IDIES is a member of the Seminar Organizers panel for the Data Science Coast to Coast seminar series.

The DS C2C seminar series, hosted jointly by seven academic data science institutes, provides a unique opportunity to foster a broad-reaching data science community.

Upcoming Seminars

Past Seminars

In the first half of 2021, we hosted five seminars, each featuring one faculty member and one postdoctoral fellow from two universities.  Each speaker provided a 20-minute talk about ongoing projects and motivating issues, followed by 20 minutes of discussion with the audience. These seminars will serve as the launching point for follow-on research discussion meetings which will hopefully lead to fruitful collaborative research.

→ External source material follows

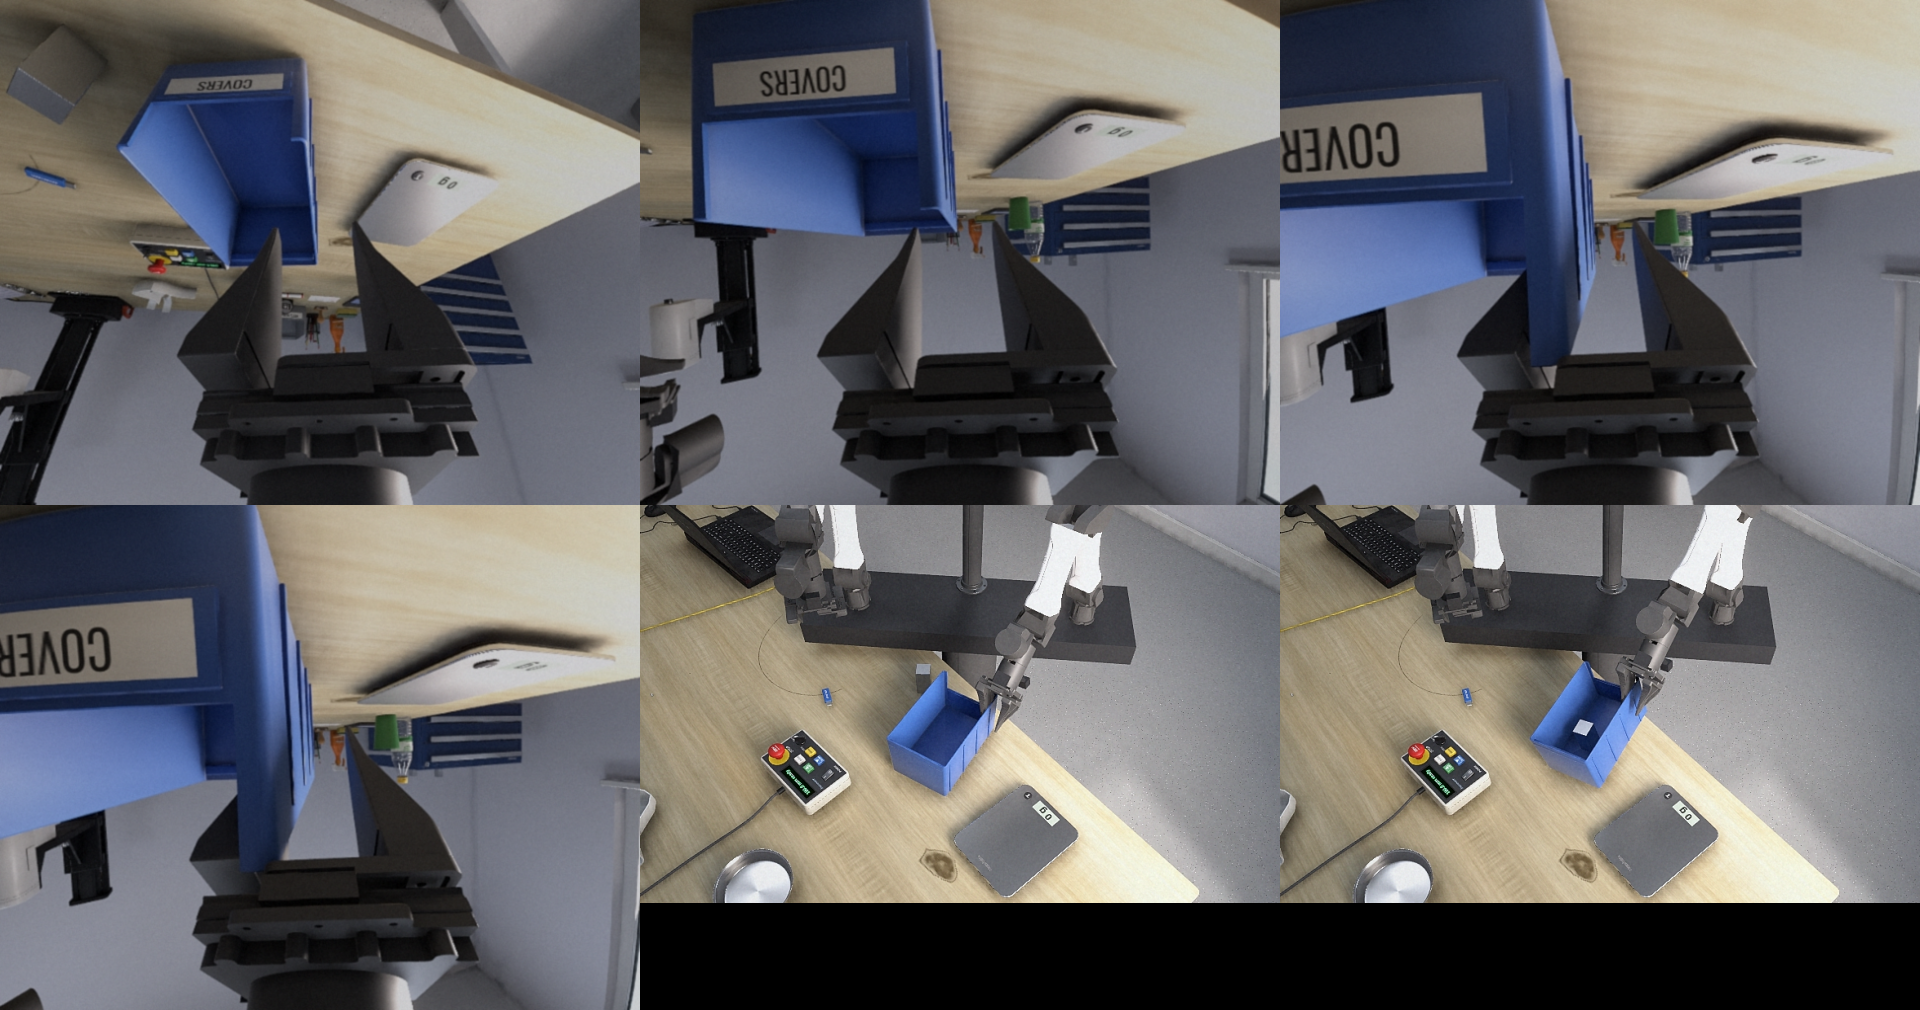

Rosemary Gillespie (Professor & Schlinger Chair in Systematic Entomology, University of California, Berkeley), Data Science to Measure the Natural World

Data Integration Across Space and Time to Infer Biodiversity Dynamics

The world’s ecosystems are under serious threat due to ongoing stressors of the Anthropocene, notably habitat destruction, climate change, loss of biodiversity, disease, and the spread of invasive species. Biodiversity in particular is suffering catastrophic decline and tracking and understanding the factors affecting change is a major challenge that we are currently not meeting. Unless we develop new approaches, it will take centuries to document biodiversity and identify attributes that render ecological communities robust and resilient to change, and by then it will likely be too late. Here, we examine insights we can gain into biodiversity dynamics by looking at ways that we can first assess spatial patterns of diversity, abundance, and foodwebs, and determine the response of the organisms within these communities, to the changing environments that surround them. We have piloted an environmental DNA approach to generate estimates of abundance and interactions of macroorganisms in terrestrial systems across different spatial scales. By applying various theoretical and modeling approaches to the vast amounts of genetic data, we can encapsulate the “status” of a biological community in terms of its integrity and potential resilience to change. Moreover, by analyzing these data through slices in time (months, years, decades, or longer), we can assess how the community might accommodate, adapt, or collapse in response to change. These changes include habitat transformation, climate modification, fire, or disease. The critical data challenge is to integrate data that characterize the biological community, genomic data that reveal the response of any given taxon to that change, with past, present, and modeled climate change data. We highlight the role of historic collections from museums, and the physical record they provide of past environments.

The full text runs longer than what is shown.